About this item
The executive Washington editor of The Wall Street Journal chronicles the astonishing rise, climax, and decline of one of the great political movements in American history - the forty-year reign of the conservative movement, from the election of Ronald Reagan to the Republican Party's takeover by Donald Trump.In 1980, President-Elect Ronald Reagan ushered in conservatism as the most powerful political force in America. For four decades, New Deal liberalism had been the country's dominant motif, creating such popular programs as Social Security and Medicare, but it had become creaky in the face of soaring inflation, high unemployment, and a growing sense that the United States was no longer the dominant force on the world stage.

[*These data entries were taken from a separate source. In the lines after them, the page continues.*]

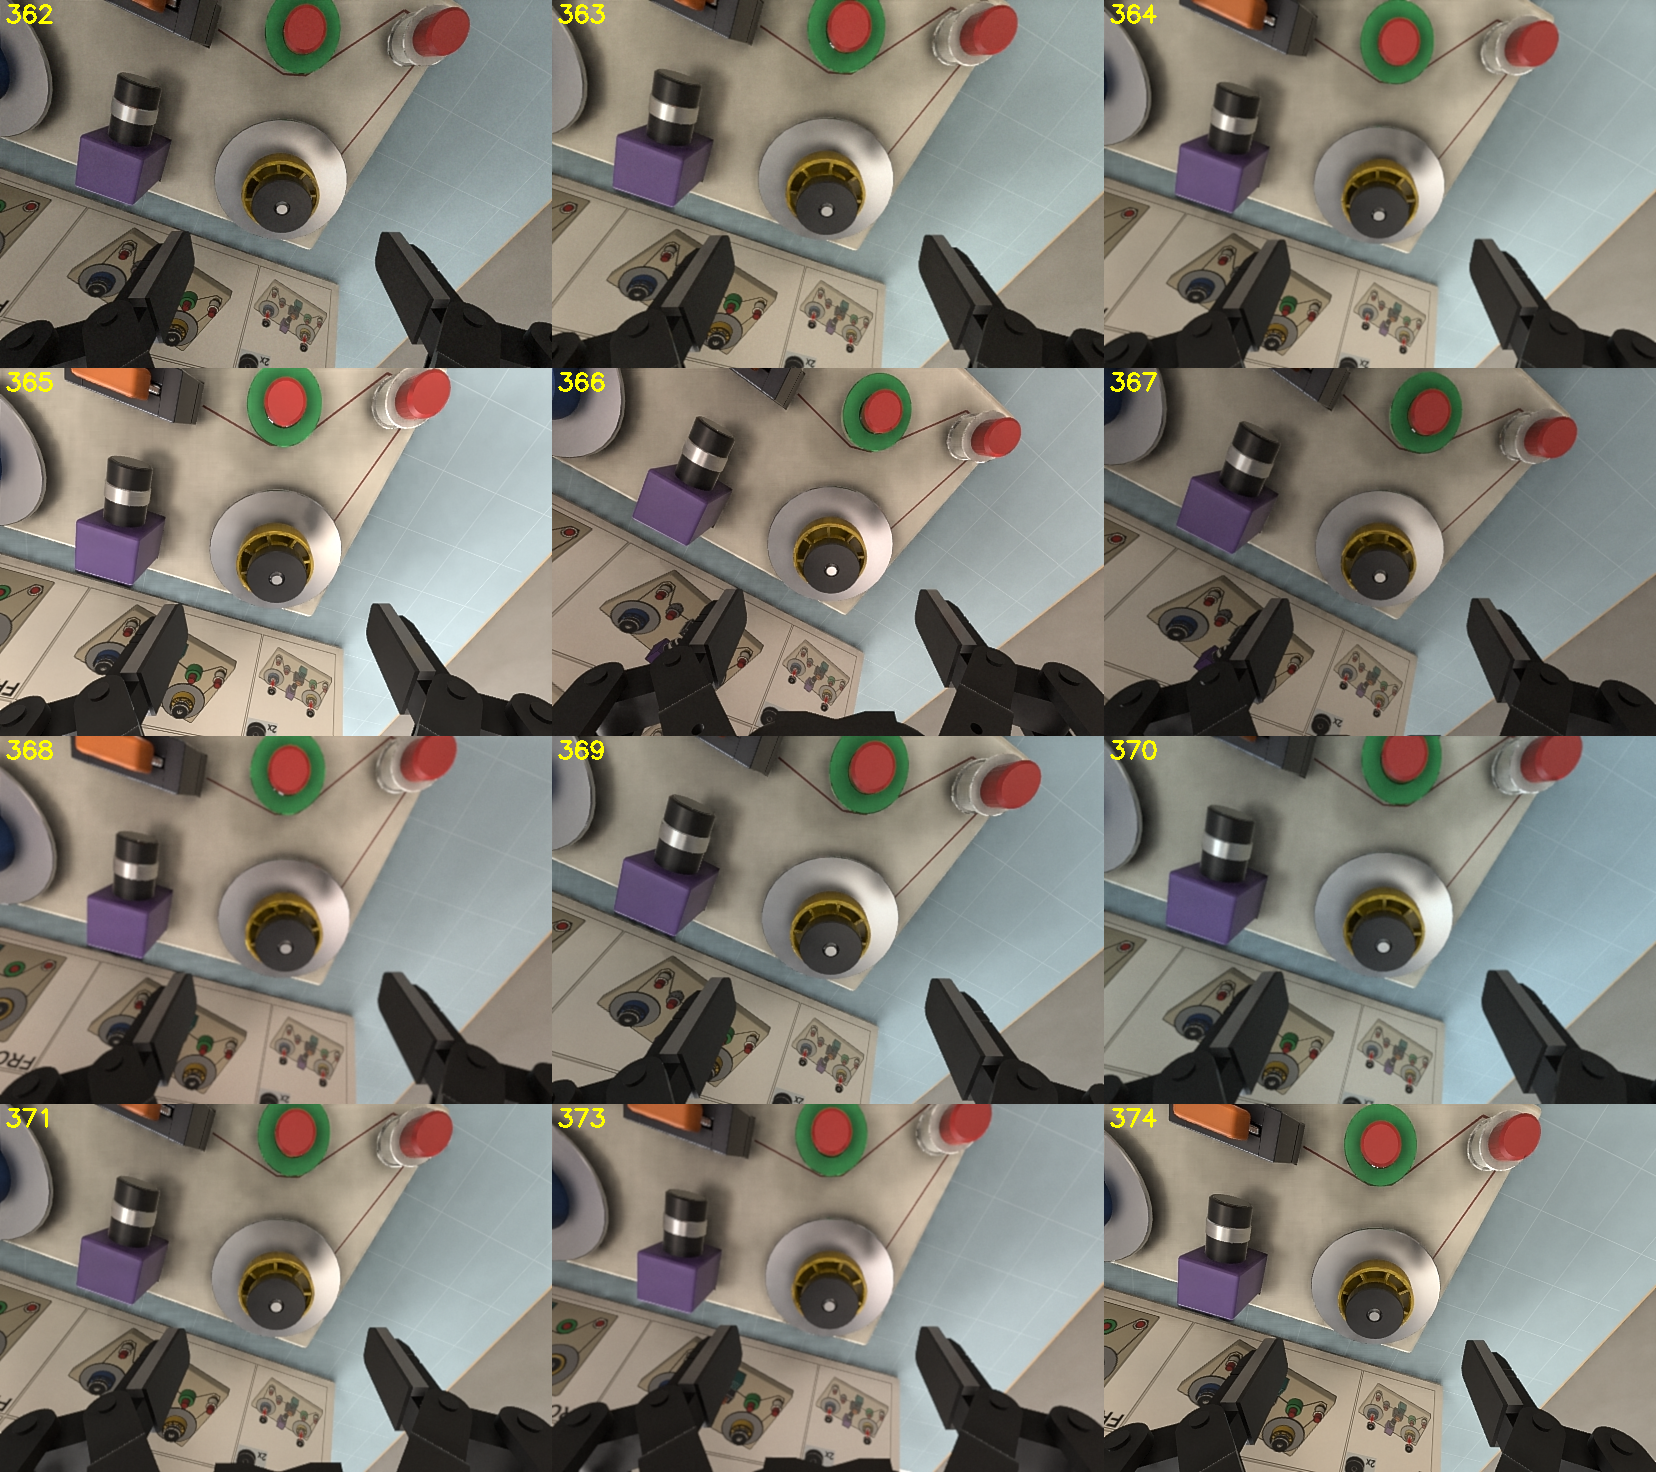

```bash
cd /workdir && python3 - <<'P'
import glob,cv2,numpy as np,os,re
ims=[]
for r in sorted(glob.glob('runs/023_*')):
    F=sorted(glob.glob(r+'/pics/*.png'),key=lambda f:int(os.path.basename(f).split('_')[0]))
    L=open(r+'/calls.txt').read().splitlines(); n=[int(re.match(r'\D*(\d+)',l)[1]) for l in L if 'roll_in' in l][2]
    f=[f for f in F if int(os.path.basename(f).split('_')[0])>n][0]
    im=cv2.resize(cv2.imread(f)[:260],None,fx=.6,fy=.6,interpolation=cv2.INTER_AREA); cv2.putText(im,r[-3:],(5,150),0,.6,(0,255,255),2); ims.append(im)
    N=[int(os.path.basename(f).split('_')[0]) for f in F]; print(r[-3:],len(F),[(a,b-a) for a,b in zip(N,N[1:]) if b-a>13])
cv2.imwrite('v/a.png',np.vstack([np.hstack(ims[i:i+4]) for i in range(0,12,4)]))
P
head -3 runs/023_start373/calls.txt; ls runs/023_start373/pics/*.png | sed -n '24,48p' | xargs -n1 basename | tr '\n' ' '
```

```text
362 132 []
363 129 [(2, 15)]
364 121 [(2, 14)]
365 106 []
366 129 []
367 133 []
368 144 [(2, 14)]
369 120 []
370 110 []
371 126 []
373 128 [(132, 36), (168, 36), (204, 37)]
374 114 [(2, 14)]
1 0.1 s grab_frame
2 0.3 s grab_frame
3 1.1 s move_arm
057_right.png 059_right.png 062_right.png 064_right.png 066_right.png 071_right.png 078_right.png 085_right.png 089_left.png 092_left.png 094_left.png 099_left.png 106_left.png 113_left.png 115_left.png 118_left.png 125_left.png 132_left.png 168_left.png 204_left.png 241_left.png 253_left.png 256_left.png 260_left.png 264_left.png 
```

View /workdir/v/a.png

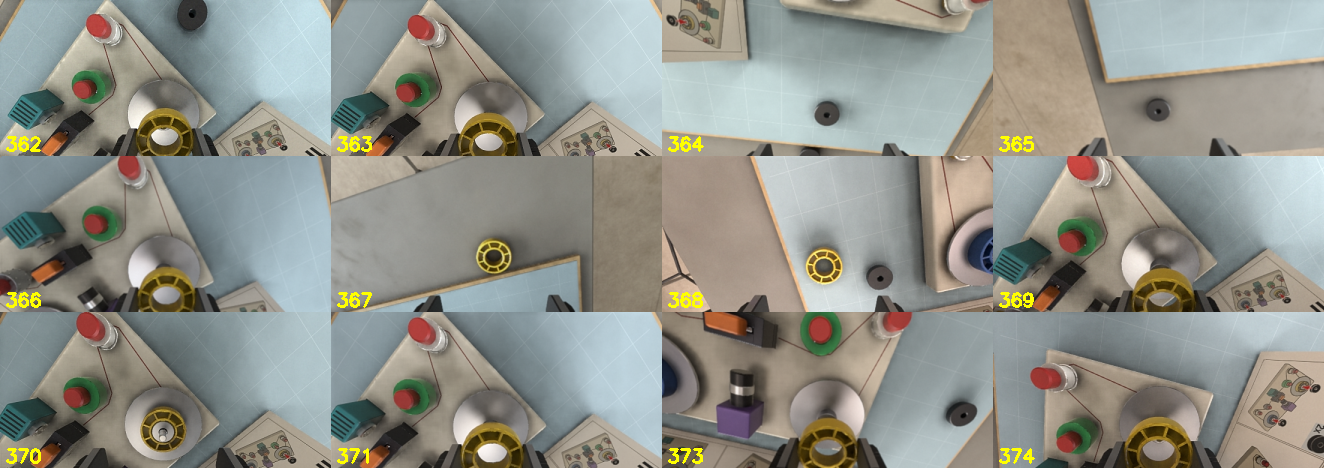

Reagan's efforts to reshape the government with tax cuts, deregulation, increased military spending, and a more conservative social policy faltered at first.
About the Author
Gerald F. Seib
Gerald F. Seib is the executive Washington editor of The Wall Street Journal, where he writes the weekly "Capital Journal" column. Previously the Washington bureau chief of the Journal, he reported on the Middle East for the Journal in the early 1980s, and covered the White House from 1987 through 1992. He has moderated three presidential debates, and interviewed every president since Ronald Reagan. He won the Merriman Smith Award for coverage of the presidency, the Aldo Beckman Award for coverage of the White House, and the Gerald R. Ford Foundation Prize. He was part of a team of reporters who won the Pulitzer Prize in the breaking news category for their coverage of 9/11. In 2005, he won the William Allen White Foundation national citation, and in 2009 the National Press Club's award for political analysis. He appears as an analyst on CNBC, Fox News, PBS's Washington Week, CBS's Face the Nation and NBC's Meet the Press. With CNN's John Harwood, he wrote Pennsylvania Avenue: Profiles in Backroom Power.